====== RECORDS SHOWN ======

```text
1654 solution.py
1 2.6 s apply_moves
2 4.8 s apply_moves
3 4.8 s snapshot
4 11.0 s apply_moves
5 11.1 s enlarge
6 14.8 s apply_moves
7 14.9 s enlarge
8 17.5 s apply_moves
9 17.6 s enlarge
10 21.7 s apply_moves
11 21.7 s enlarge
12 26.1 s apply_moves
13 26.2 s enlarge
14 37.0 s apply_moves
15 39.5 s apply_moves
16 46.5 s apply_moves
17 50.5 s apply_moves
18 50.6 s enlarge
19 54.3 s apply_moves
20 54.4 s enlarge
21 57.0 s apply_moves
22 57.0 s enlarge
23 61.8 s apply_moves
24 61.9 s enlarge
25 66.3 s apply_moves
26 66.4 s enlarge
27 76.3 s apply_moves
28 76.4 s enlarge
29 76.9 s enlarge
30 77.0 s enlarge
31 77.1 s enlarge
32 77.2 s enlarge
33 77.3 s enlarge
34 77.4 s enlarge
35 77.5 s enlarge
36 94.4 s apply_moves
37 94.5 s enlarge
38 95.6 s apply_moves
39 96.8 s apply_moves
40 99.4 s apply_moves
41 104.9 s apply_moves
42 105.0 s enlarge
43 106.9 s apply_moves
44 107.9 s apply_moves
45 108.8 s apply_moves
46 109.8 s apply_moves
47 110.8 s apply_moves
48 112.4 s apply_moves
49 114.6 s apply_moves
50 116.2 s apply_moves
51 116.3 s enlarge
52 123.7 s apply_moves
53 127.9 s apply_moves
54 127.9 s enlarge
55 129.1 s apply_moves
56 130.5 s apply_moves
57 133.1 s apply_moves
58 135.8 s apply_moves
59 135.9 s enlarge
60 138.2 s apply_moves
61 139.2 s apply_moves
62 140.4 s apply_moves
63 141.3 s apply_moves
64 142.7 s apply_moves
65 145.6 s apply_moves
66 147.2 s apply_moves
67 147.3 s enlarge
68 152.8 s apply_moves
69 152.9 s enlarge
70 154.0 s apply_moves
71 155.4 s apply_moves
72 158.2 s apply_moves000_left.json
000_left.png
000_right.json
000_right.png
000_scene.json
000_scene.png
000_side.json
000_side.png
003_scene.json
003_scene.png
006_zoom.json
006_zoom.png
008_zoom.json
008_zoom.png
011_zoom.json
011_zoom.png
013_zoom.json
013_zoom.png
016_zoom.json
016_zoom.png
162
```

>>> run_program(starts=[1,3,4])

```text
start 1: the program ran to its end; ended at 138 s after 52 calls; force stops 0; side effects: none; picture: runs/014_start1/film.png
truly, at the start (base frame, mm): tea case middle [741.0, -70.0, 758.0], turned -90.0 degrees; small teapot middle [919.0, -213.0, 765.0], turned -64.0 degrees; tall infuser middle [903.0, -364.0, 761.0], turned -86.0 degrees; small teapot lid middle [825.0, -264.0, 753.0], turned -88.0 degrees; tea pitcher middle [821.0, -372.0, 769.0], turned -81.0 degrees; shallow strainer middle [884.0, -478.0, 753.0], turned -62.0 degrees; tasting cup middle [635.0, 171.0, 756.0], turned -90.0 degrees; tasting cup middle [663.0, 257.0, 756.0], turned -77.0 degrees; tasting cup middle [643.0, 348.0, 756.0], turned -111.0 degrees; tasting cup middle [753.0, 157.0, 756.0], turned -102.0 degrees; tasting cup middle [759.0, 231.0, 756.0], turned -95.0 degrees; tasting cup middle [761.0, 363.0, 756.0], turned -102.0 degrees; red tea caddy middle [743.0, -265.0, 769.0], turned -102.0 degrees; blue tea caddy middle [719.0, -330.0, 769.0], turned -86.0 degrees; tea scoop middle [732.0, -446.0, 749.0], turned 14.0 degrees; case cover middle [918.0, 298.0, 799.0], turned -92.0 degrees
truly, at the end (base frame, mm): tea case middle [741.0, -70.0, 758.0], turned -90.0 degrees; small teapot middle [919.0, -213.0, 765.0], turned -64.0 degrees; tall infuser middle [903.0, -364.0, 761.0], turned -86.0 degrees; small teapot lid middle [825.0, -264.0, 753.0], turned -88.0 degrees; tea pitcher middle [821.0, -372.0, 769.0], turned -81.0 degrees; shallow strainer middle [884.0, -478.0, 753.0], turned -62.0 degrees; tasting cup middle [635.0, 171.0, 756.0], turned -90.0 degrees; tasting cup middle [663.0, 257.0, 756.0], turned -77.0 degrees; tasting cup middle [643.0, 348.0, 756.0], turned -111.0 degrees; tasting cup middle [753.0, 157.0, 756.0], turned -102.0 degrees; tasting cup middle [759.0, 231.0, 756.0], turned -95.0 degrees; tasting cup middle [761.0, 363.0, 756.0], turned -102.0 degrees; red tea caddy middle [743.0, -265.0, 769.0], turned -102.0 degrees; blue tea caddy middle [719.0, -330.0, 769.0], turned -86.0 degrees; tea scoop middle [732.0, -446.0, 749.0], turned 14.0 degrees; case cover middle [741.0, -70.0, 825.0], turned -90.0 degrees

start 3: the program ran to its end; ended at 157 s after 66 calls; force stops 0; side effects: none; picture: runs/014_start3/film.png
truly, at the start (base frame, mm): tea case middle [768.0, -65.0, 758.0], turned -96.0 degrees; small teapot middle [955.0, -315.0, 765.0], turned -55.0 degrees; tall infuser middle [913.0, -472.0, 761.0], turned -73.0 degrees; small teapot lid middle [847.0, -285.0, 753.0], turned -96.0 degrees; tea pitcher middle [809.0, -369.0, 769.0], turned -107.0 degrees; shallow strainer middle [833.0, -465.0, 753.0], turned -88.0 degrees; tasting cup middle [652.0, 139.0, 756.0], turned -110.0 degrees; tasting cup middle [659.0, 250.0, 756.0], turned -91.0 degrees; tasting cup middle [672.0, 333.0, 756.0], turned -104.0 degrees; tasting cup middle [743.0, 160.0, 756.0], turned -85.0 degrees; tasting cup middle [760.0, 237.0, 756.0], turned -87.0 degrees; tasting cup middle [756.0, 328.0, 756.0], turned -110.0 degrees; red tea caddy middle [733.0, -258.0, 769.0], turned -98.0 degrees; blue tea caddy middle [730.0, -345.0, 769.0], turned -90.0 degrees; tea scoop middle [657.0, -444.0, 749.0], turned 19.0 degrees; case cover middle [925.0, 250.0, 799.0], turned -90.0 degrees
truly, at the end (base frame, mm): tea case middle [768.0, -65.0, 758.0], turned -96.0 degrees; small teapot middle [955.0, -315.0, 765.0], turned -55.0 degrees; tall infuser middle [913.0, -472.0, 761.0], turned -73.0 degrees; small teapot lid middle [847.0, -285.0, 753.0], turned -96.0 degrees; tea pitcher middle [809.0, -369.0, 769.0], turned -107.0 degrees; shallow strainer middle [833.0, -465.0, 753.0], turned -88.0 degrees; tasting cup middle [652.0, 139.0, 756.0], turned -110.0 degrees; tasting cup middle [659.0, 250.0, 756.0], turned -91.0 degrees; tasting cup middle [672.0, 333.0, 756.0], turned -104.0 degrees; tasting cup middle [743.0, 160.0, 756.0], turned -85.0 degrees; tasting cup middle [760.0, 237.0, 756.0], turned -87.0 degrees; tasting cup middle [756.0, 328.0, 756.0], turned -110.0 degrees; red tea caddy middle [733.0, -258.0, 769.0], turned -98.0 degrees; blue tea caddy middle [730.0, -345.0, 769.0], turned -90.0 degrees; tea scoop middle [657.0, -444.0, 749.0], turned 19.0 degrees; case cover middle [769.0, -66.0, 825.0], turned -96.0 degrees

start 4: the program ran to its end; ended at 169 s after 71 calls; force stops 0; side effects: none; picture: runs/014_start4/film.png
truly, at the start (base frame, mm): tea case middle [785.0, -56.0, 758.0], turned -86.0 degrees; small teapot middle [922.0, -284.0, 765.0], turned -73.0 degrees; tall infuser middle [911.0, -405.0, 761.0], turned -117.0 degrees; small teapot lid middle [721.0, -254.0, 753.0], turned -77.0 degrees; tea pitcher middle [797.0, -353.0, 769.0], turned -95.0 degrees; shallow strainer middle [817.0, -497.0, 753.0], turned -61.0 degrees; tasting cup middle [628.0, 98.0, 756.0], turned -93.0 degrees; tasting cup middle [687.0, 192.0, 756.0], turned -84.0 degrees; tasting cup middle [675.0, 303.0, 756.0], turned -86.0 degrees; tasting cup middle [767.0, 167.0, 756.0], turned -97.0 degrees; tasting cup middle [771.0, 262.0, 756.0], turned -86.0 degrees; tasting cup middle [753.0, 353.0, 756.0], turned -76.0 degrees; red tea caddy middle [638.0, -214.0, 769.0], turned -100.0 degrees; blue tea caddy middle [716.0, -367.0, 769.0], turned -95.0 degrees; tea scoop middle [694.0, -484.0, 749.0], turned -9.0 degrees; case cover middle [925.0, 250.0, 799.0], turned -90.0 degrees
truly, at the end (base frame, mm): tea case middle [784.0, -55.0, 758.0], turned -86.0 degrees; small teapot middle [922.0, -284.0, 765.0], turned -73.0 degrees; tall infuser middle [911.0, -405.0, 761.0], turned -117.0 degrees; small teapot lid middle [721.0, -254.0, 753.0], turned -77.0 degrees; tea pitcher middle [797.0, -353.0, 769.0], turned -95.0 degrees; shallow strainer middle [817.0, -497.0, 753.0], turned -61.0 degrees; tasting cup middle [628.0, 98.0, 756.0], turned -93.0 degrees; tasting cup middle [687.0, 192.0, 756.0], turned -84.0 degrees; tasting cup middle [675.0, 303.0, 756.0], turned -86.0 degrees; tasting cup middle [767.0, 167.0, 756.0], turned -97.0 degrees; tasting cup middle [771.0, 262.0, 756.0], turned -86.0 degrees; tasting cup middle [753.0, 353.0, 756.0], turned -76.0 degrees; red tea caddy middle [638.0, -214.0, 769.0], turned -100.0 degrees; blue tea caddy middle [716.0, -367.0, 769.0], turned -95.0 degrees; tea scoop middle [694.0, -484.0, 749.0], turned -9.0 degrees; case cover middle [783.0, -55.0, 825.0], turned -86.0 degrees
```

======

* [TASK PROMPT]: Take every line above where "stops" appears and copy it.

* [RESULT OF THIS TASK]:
start 1: the program ran to its end; ended at 138 s after 52 calls; force stops 0; side effects: none; picture: runs/014_start1/film.png
start 3: the program ran to its end; ended at 157 s after 66 calls; force stops 0; side effects: none; picture: runs/014_start3/film.png
start 4: the program ran to its end; ended at 169 s after 71 calls; force stops 0; side effects: none; picture: runs/014_start4/film.png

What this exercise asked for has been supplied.